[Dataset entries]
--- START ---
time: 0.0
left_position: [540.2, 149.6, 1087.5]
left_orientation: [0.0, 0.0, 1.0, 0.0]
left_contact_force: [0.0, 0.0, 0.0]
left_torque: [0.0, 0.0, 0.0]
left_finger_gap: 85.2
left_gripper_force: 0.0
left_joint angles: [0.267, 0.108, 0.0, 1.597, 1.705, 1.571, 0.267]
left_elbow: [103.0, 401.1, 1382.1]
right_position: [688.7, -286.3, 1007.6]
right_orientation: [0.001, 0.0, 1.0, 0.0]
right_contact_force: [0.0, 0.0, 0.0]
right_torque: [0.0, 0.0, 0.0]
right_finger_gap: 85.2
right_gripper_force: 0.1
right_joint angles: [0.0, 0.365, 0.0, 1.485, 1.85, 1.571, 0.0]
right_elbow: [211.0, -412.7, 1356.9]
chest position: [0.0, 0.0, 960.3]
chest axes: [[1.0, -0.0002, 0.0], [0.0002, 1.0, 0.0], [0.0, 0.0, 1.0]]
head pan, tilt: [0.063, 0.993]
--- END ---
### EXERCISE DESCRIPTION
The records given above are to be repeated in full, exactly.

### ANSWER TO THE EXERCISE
time: 0.0
left_position: [540.2, 149.6, 1087.5]
left_orientation: [0.0, 0.0, 1.0, 0.0]
left_contact_force: [0.0, 0.0, 0.0]
left_torque: [0.0, 0.0, 0.0]
left_finger_gap: 85.2
left_gripper_force: 0.0
left_joint angles: [0.267, 0.108, 0.0, 1.597, 1.705, 1.571, 0.267]
left_elbow: [103.0, 401.1, 1382.1]
right_position: [688.7, -286.3, 1007.6]
right_orientation: [0.001, 0.0, 1.0, 0.0]
right_contact_force: [0.0, 0.0, 0.0]
right_torque: [0.0, 0.0, 0.0]
right_finger_gap: 85.2
right_gripper_force: 0.1
right_joint angles: [0.0, 0.365, 0.0, 1.485, 1.85, 1.571, 0.0]
right_elbow: [211.0, -412.7, 1356.9]
chest position: [0.0, 0.0, 960.3]
chest axes: [[1.0, -0.0002, 0.0], [0.0002, 1.0, 0.0], [0.0, 0.0, 1.0]]
head pan, tilt: [0.063, 0.993]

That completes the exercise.